Es importante ser prácticos y tener en cuenta, no los casos extremos y únicos que uno ve en los hospitales o en las películas, sino lo que uno ve en su vida cotidiana.
A menudo nos han llamado neuróticos casi como una forma de ofensa, pero hemos quedado ignorantes de su significado.
A decir verdad no existe una única manera de entender qué queremos decir con esa palabra. Ni siquiera los psicólogos hemos podido llegar a un consenso que deje satisfechos a todos.
Quisiera eso si, recurrir a una definición que alguna vez leí en un libro antiguo cuyo nombre no recuerdo, pero la definición resulta ser muy descriptiva y útil. Neurótico –dice- es una persona que teniendo un talento es incapaz de aprovecharlo, por una causa psicológica. Podríamos igualmente hablar de complejos, de trancas personales, o del “software mental” que esa persona viene reforzando desde la infancia. Sin embargo la definición es muy ilustrativa ya que todos nosotros hemos conocido personas, incluso a veces nosotros mismos, que pese a poseer grandes talentos y virtudes, las desaprovechamos y nos vemos entrampados en mil cosas, a veces de poca importancia. Podemos ver grandes artistas frustrados, deportistas que nunca creyeron sí mismos, o personas aparentemente exitosas en algún área de la vida pero con grandes fracasos en otras. Gente famosa o millonaria con graves conflictos familiares, relaciones deshechas, gente muy espiritual pero con graves trastornos en lo laboral, etc. La lista de ejemplos es interminable.
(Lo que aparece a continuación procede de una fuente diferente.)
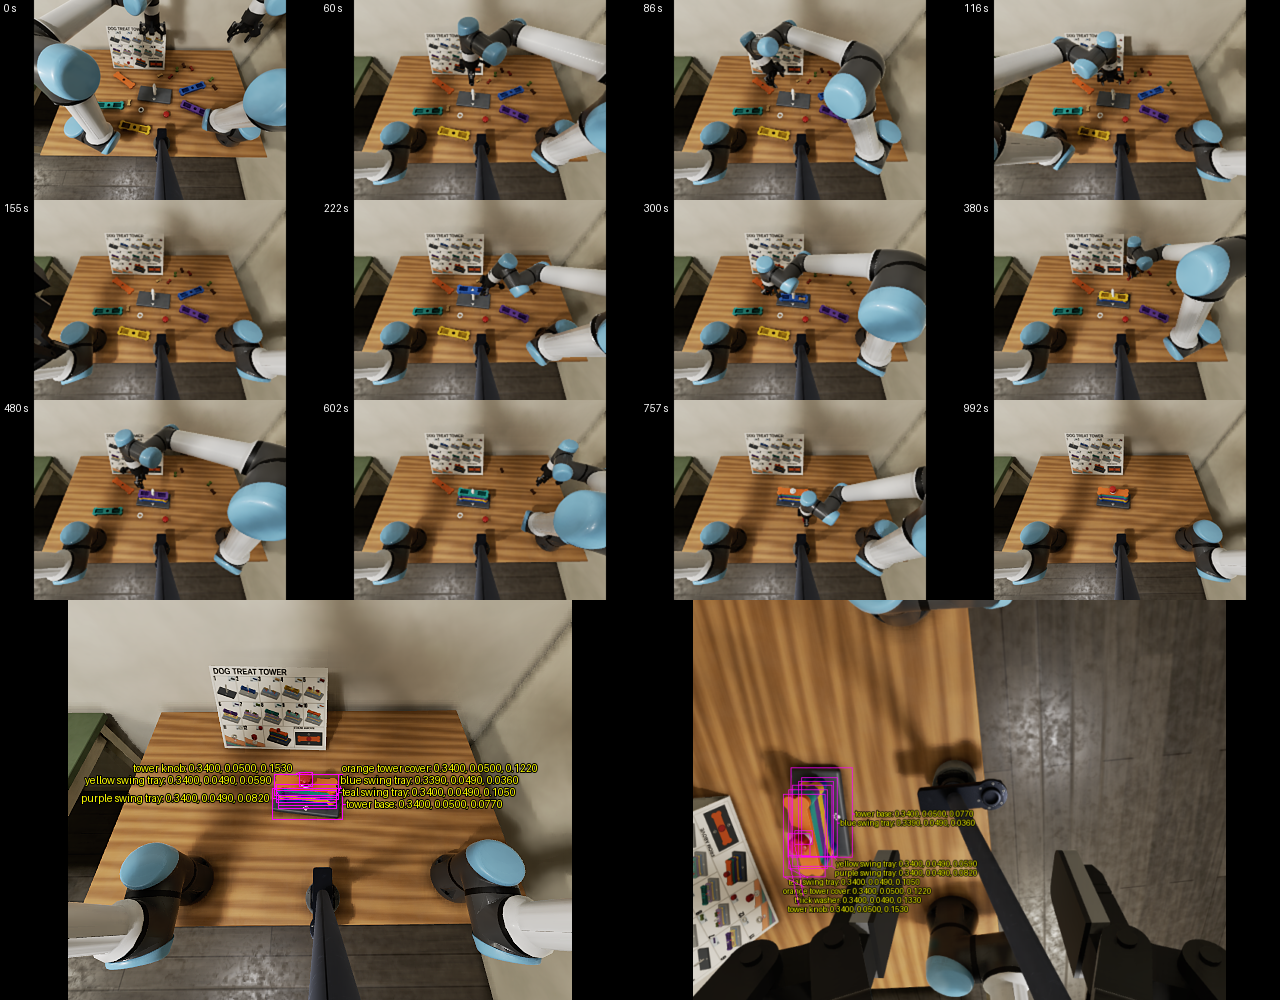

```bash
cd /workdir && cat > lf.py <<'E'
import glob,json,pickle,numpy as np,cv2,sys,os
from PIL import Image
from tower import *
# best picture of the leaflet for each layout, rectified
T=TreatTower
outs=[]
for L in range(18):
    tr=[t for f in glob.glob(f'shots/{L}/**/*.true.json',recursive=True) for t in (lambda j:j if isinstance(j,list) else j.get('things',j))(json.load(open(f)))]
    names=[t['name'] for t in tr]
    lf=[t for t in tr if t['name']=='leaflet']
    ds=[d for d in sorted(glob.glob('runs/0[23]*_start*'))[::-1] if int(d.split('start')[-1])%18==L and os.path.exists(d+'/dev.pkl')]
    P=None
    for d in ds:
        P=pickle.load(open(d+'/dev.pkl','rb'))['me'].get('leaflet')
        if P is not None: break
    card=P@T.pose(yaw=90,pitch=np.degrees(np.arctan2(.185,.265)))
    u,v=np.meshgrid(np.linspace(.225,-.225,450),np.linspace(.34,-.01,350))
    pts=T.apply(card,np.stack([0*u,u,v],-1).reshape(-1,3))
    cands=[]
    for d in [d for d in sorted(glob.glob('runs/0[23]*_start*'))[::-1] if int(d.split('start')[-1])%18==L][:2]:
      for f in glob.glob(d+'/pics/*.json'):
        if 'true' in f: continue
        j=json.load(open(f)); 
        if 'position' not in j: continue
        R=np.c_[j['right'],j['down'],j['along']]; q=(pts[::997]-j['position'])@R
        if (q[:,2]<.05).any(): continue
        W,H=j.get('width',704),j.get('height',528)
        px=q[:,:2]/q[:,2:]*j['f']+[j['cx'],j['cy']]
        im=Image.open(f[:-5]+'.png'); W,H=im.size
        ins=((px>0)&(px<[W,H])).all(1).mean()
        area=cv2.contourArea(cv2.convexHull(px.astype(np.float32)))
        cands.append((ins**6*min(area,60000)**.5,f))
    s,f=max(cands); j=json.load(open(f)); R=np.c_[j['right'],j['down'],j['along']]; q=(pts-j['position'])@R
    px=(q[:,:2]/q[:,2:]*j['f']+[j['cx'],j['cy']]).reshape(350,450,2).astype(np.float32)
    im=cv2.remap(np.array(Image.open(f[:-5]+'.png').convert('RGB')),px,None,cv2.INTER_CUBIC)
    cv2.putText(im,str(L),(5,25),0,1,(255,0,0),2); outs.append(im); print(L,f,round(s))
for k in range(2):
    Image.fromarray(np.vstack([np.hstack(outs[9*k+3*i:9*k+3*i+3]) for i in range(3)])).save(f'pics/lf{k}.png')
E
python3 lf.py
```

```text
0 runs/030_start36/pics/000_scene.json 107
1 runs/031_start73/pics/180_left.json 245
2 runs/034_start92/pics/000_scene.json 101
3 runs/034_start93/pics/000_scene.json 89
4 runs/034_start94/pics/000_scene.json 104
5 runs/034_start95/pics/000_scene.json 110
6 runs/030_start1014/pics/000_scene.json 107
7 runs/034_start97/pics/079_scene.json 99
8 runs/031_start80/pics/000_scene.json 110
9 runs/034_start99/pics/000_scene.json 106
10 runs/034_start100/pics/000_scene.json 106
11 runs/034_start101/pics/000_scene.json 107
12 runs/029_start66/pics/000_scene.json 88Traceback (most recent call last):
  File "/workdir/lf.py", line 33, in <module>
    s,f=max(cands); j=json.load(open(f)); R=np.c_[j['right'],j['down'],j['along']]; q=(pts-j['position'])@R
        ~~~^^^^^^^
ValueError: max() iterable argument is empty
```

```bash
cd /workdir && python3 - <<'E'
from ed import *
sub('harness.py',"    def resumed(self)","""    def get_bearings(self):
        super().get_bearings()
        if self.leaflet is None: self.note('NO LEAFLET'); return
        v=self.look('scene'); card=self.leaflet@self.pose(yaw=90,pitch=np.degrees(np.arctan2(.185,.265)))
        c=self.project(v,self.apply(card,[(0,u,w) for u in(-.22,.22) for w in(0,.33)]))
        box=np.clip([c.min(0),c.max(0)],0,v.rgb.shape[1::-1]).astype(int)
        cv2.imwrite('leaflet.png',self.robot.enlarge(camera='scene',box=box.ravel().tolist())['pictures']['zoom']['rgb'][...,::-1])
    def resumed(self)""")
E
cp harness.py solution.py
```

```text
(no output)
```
De modo que la neurosis, en la práctica, es una imposibilidad de desarrollarnos y cuyo resultado emocional es el sufrimiento.
Desde un punto de vista más psicológico, decimos que la persona posee una estructura, una manera de moverse en el mundo que es rígida, desadaptada desde el punto de vista de su organicidad. Cuando hablamos de estructura psíquica hablamos de algo que se ha ido formando con los años, como si fuera un nido, o como si nosotros mismos hubiésemos ido tejiendo nuestra propia ropa alrededor. El problema es que ese nido o esa ropa, puede impedirnos el desarrollo. Imaginemos alguien que llega a adulto usando la misma ropa que usaba de niño. Naturalmente le queda apretada, puede que no pueda moverse, que le estrangule o le atrofie alguna extremidad, etc. Una estructura psíquica puede ser tan neurótica como eso. Finalmente enfermamos. La persona no logra encontrarse con su propio equilibrio ecológico.
En el tratamiento a las neurosis, las distintas terapias hacen distintos énfasis. Algunos intentan simplemente aflojar la estructura haciendo que tomemos conciencia de ésta. Otros intentan dilucidar las causas en el pasado que la originaron; otros intentan que la persona descubra sus virtudes y potencialidades para así sentirse motivados a cambiar.
Lo común a todas ellas es que en todas finalmente se reconoce el hecho de que podemos influir sobre nuestra estructura. No estamos condenados de por vida a sufrir con una neurosis. De hecho cuando los psicólogos hablamos de “neurótico” no nos referimos a la persona en sí que hay detrás, sino a la condición, tal como se tratara de la ropa o el rol de la persona. Con eso sabemos que cada persona es siempre más que su neurosis, y la terapia es la aventura donde podemos descubrirlo.